Outros depoimentos, como os de pilotos e peritos, justificam o subtítulo Tragédia Anunciada. E poderiam acender um alerta, conforme o diretor Angelo Defanti:
— Um acidente de avião é muito revelador. Há erros individuais nesse episódio, mas também decisões coletivas, incluindo a nossa postura em relação ao setor aéreo. Havia algo no ar antes do acidente de Congonhas. Há algo agora. Estamos vendo muitos pequenos incidentes que estão nos alertando para olharmos com mais calma para o setor. A série surge nesse momento, tentando levantar a guarda e manter um olhar crítico em relação a esse cenário.
Dá para citar pelo menos 11 acidentes e incidentes aéreos ocorridos no Brasil nos últimos quatro meses, que, no total, mataram 20 pessoas:
- Em 22 de dezembro de 2024, 10 pessoas da família Galeazzi morreram na queda de um avião Piper Cheyenne em Gramado.
- Em 9 de janeiro de 2025, uma aeronave de pequeno porte explodiu ao cair na praia do Cruzeiro, em Ubatuba, no litoral norte de São Paulo.
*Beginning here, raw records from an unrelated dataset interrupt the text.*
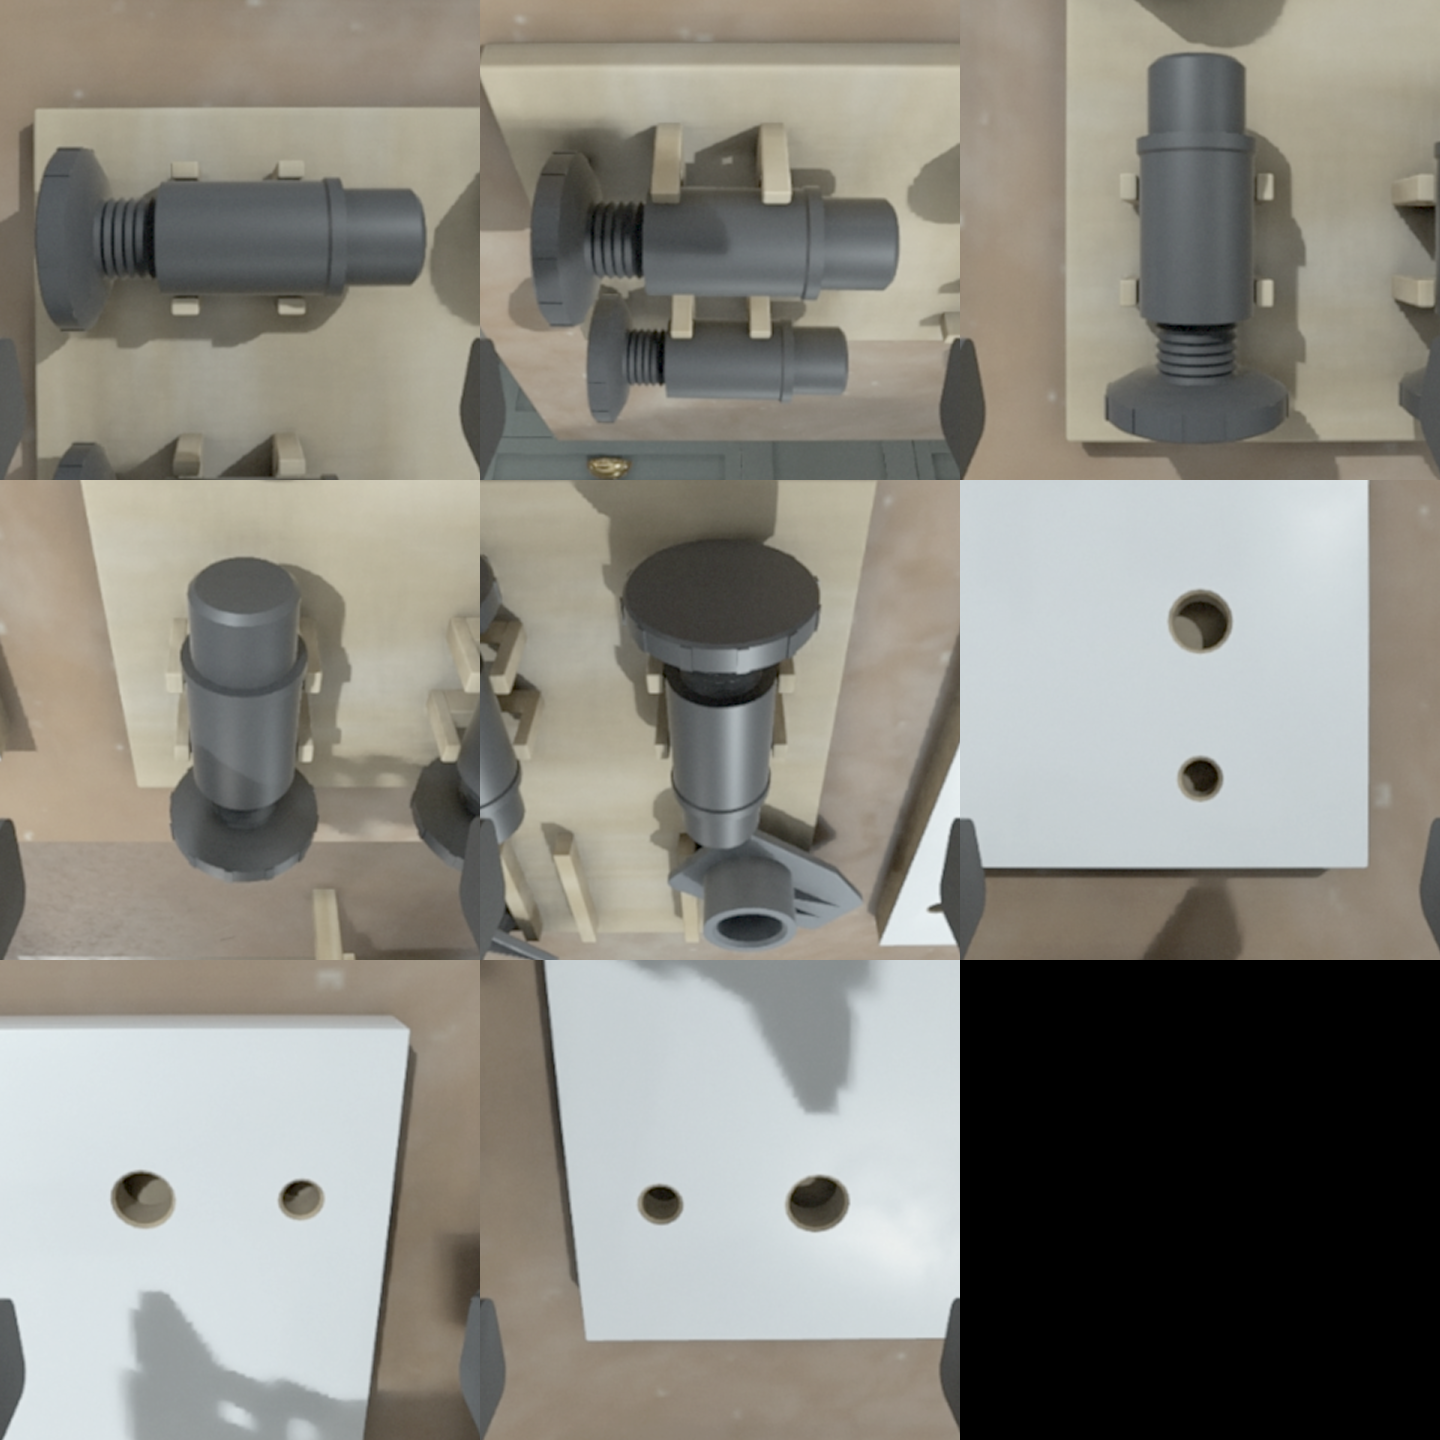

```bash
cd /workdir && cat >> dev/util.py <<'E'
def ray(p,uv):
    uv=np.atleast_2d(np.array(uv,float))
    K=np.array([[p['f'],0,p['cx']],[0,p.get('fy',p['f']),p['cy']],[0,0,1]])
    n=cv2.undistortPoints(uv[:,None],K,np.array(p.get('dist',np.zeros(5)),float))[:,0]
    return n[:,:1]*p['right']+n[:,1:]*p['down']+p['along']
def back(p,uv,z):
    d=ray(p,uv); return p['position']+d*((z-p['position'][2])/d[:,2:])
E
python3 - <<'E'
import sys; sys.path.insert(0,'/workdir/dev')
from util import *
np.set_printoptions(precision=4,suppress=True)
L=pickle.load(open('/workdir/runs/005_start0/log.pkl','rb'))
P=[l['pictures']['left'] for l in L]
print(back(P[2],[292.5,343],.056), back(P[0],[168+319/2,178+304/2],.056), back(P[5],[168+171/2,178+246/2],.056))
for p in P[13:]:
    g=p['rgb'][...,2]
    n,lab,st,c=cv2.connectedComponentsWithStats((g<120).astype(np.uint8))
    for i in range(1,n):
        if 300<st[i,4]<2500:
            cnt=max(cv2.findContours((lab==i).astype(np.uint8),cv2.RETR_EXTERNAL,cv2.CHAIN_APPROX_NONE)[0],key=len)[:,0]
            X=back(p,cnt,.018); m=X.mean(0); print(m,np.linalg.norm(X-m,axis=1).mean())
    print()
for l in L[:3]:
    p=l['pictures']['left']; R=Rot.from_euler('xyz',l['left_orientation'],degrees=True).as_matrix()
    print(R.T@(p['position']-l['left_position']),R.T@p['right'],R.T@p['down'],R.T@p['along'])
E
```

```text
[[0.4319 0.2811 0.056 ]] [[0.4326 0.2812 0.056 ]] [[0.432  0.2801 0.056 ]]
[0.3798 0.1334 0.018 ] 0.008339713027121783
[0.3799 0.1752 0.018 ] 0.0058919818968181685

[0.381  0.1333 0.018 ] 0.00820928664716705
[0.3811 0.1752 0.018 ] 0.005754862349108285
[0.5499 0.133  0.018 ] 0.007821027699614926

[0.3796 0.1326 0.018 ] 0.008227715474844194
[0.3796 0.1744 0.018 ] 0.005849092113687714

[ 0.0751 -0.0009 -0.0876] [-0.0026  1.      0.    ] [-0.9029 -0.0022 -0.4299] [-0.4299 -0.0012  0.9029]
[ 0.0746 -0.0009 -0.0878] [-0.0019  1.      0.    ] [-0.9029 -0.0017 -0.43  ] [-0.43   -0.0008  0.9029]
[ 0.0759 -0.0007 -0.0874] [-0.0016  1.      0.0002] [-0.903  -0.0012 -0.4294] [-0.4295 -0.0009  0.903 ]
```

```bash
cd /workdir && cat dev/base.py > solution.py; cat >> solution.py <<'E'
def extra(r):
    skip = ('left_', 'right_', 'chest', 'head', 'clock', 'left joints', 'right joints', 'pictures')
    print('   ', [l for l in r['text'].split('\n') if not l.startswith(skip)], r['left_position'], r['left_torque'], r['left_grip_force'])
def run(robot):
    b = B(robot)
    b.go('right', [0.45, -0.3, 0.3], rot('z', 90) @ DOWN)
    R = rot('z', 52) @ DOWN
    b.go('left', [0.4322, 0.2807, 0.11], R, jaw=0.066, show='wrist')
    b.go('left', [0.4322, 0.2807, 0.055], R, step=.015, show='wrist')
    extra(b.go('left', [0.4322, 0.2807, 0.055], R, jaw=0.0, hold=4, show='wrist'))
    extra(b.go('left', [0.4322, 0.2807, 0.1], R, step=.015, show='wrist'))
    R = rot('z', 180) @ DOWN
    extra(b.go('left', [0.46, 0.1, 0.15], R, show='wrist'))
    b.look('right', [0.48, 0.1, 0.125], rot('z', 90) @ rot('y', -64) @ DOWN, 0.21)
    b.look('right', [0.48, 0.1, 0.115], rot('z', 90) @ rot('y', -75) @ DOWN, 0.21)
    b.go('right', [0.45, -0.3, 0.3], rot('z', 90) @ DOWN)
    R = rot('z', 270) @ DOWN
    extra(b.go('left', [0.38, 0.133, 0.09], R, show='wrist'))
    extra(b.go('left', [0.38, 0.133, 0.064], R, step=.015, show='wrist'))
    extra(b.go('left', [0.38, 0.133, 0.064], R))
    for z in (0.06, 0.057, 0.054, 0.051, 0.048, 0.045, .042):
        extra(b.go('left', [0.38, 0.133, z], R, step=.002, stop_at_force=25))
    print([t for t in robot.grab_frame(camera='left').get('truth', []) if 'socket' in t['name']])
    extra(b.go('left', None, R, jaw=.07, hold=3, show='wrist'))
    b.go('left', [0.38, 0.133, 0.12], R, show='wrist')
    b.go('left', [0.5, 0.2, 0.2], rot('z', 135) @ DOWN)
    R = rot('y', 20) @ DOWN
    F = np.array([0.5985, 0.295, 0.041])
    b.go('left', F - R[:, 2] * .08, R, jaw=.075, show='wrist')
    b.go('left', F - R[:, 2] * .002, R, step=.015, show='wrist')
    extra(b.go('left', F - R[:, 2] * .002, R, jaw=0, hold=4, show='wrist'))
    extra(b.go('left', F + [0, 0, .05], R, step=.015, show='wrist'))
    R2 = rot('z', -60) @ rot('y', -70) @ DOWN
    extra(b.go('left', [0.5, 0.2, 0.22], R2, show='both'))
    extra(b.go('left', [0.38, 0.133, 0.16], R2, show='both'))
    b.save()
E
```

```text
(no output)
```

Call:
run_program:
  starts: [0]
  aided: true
O piloto morreu.
- Em 16 de janeiro, um helicóptero caiu na em uma área de mata fechada na cidade de Caieiras, na Grande São Paulo. Um casal morreu.
- Em 7 de fevereiro, dois gaúchos, o piloto Gustavo Medeiros e o advogado Márcio Louzada Carpena, morreram quando o avião King Air caiu na Avenida Marquês de São Vicente, no bairro Barra Funda, na zona oeste de São Paulo, ferindo também seis pessoas que estavam em um ponto de ônibus.
- Em 10 de fevereiro, uma pessoa morreu após um avião de pequeno porte cair e explodir em uma área de vegetação no município de Prado, no extremo sul da Bahia.
- Em 11 de fevereiro, um Boeing 737 Max 8 da Gol colidiu em um carro ao decolar na pista do aeroporto do Galeão, no Rio de Janeiro. Ninguém ficou ferido.
- Em 15 de fevereiro, um avião de pequeno porte caiu em um canavial no município de Quadra, no interior de São Paulo, matando seus dois tripulantes.
- Em 20 de fevereiro, um Airbus A321 da Latam colidiu com pássaro durante decolagem e precisou fazer pouso de emergência no Galeão.
- Em 23 de fevereiro, foi a vez de um avião da Gol colidir com um pássaro ao decolar do Aeroporto de Brasília.
- Em 9 de março, um instrutor de voo morreu quando um Cessna 150J caiu na aldeia indígena Awa Porangawa Dju, em Peruíbe, no litoral de São Paulo.
- Em 28 de março, o piloto de um pequeno avião agrícola morreu quando a aeronave caiu entre Guaíra e Miguelópolis, no interior de São Paulo.